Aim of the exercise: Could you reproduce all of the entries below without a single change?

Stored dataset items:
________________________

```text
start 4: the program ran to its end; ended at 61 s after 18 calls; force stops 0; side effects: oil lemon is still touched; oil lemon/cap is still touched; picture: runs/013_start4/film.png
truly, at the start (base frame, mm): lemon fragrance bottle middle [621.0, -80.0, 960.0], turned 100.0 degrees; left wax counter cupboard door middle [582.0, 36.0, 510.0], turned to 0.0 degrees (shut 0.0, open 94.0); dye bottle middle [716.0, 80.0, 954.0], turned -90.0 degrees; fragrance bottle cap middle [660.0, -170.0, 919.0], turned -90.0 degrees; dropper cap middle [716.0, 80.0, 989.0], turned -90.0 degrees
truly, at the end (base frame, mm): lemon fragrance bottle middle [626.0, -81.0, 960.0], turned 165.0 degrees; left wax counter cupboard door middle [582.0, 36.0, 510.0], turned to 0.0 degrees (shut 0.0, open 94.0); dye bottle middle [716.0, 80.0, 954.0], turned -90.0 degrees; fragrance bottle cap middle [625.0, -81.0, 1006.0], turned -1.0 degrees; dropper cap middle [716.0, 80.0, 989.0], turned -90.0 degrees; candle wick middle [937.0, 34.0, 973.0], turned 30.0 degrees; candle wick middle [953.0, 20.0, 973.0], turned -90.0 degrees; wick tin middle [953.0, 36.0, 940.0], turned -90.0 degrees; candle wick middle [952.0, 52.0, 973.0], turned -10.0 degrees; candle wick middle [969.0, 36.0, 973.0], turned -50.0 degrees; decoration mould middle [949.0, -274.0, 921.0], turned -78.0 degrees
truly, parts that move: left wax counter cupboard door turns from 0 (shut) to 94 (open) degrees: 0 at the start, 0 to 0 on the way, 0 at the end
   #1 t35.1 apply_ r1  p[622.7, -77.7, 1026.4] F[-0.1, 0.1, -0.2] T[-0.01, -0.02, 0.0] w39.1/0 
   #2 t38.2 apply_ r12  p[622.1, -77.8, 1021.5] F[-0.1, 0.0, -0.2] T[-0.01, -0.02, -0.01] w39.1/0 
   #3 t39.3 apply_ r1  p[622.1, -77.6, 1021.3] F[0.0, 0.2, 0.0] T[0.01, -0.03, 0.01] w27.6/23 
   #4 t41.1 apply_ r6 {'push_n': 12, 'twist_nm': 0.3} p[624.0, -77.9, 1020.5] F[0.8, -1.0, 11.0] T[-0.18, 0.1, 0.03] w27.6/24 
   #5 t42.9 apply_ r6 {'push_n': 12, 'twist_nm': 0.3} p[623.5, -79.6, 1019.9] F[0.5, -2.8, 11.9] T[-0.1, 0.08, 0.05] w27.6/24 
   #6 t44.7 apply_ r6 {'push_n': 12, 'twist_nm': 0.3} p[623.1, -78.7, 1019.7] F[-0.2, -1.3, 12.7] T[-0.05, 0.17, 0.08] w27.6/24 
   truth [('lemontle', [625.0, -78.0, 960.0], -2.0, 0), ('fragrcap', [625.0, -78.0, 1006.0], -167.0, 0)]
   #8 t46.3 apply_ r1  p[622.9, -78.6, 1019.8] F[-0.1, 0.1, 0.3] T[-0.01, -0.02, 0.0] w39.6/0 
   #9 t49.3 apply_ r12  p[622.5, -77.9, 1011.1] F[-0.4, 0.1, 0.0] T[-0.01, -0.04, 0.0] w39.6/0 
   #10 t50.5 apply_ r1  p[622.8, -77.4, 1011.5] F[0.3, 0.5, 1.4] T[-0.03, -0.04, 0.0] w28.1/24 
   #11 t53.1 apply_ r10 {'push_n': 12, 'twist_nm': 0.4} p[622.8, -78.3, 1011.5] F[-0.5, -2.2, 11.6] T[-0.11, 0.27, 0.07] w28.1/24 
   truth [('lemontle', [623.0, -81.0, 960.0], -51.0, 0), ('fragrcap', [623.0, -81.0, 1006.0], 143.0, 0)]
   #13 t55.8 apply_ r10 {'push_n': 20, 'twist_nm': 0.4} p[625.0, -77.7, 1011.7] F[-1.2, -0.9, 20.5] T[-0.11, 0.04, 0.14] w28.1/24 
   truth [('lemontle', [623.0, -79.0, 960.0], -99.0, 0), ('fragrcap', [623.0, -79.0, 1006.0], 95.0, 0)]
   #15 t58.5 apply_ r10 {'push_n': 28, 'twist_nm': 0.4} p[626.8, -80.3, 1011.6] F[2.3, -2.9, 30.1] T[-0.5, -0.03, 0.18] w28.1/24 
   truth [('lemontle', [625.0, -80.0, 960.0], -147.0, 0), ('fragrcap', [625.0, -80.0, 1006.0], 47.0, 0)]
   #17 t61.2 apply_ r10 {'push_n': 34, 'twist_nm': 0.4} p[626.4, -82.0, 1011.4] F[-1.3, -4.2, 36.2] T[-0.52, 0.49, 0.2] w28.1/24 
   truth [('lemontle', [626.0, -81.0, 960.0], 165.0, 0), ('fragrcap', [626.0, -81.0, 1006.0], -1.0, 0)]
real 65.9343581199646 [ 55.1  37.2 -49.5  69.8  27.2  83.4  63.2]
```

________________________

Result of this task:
```text
start 4: the program ran to its end; ended at 61 s after 18 calls; force stops 0; side effects: oil lemon is still touched; oil lemon/cap is still touched; picture: runs/013_start4/film.png
truly, at the start (base frame, mm): lemon fragrance bottle middle [621.0, -80.0, 960.0], turned 100.0 degrees; left wax counter cupboard door middle [582.0, 36.0, 510.0], turned to 0.0 degrees (shut 0.0, open 94.0); dye bottle middle [716.0, 80.0, 954.0], turned -90.0 degrees; fragrance bottle cap middle [660.0, -170.0, 919.0], turned -90.0 degrees; dropper cap middle [716.0, 80.0, 989.0], turned -90.0 degrees
truly, at the end (base frame, mm): lemon fragrance bottle middle [626.0, -81.0, 960.0], turned 165.0 degrees; left wax counter cupboard door middle [582.0, 36.0, 510.0], turned to 0.0 degrees (shut 0.0, open 94.0); dye bottle middle [716.0, 80.0, 954.0], turned -90.0 degrees; fragrance bottle cap middle [625.0, -81.0, 1006.0], turned -1.0 degrees; dropper cap middle [716.0, 80.0, 989.0], turned -90.0 degrees; candle wick middle [937.0, 34.0, 973.0], turned 30.0 degrees; candle wick middle [953.0, 20.0, 973.0], turned -90.0 degrees; wick tin middle [953.0, 36.0, 940.0], turned -90.0 degrees; candle wick middle [952.0, 52.0, 973.0], turned -10.0 degrees; candle wick middle [969.0, 36.0, 973.0], turned -50.0 degrees; decoration mould middle [949.0, -274.0, 921.0], turned -78.0 degrees
truly, parts that move: left wax counter cupboard door turns from 0 (shut) to 94 (open) degrees: 0 at the start, 0 to 0 on the way, 0 at the end
   #1 t35.1 apply_ r1  p[622.7, -77.7, 1026.4] F[-0.1, 0.1, -0.2] T[-0.01, -0.02, 0.0] w39.1/0 
   #2 t38.2 apply_ r12  p[622.1, -77.8, 1021.5] F[-0.1, 0.0, -0.2] T[-0.01, -0.02, -0.01] w39.1/0 
   #3 t39.3 apply_ r1  p[622.1, -77.6, 1021.3] F[0.0, 0.2, 0.0] T[0.01, -0.03, 0.01] w27.6/23 
   #4 t41.1 apply_ r6 {'push_n': 12, 'twist_nm': 0.3} p[624.0, -77.9, 1020.5] F[0.8, -1.0, 11.0] T[-0.18, 0.1, 0.03] w27.6/24 
   #5 t42.9 apply_ r6 {'push_n': 12, 'twist_nm': 0.3} p[623.5, -79.6, 1019.9] F[0.5, -2.8, 11.9] T[-0.1, 0.08, 0.05] w27.6/24 
   #6 t44.7 apply_ r6 {'push_n': 12, 'twist_nm': 0.3} p[623.1, -78.7, 1019.7] F[-0.2, -1.3, 12.7] T[-0.05, 0.17, 0.08] w27.6/24 
   truth [('lemontle', [625.0, -78.0, 960.0], -2.0, 0), ('fragrcap', [625.0, -78.0, 1006.0], -167.0, 0)]
   #8 t46.3 apply_ r1  p[622.9, -78.6, 1019.8] F[-0.1, 0.1, 0.3] T[-0.01, -0.02, 0.0] w39.6/0 
   #9 t49.3 apply_ r12  p[622.5, -77.9, 1011.1] F[-0.4, 0.1, 0.0] T[-0.01, -0.04, 0.0] w39.6/0 
   #10 t50.5 apply_ r1  p[622.8, -77.4, 1011.5] F[0.3, 0.5, 1.4] T[-0.03, -0.04, 0.0] w28.1/24 
   #11 t53.1 apply_ r10 {'push_n': 12, 'twist_nm': 0.4} p[622.8, -78.3, 1011.5] F[-0.5, -2.2, 11.6] T[-0.11, 0.27, 0.07] w28.1/24 
   truth [('lemontle', [623.0, -81.0, 960.0], -51.0, 0), ('fragrcap', [623.0, -81.0, 1006.0], 143.0, 0)]
   #13 t55.8 apply_ r10 {'push_n': 20, 'twist_nm': 0.4} p[625.0, -77.7, 1011.7] F[-1.2, -0.9, 20.5] T[-0.11, 0.04, 0.14] w28.1/24 
   truth [('lemontle', [623.0, -79.0, 960.0], -99.0, 0), ('fragrcap', [623.0, -79.0, 1006.0], 95.0, 0)]
   #15 t58.5 apply_ r10 {'push_n': 28, 'twist_nm': 0.4} p[626.8, -80.3, 1011.6] F[2.3, -2.9, 30.1] T[-0.5, -0.03, 0.18] w28.1/24 
   truth [('lemontle', [625.0, -80.0, 960.0], -147.0, 0), ('fragrcap', [625.0, -80.0, 1006.0], 47.0, 0)]
   #17 t61.2 apply_ r10 {'push_n': 34, 'twist_nm': 0.4} p[626.4, -82.0, 1011.4] F[-1.3, -4.2, 36.2] T[-0.52, 0.49, 0.2] w28.1/24 
   truth [('lemontle', [626.0, -81.0, 960.0], 165.0, 0), ('fragrcap', [626.0, -81.0, 1006.0], -1.0, 0)]
real 65.9343581199646 [ 55.1  37.2 -49.5  69.8  27.2  83.4  63.2]
```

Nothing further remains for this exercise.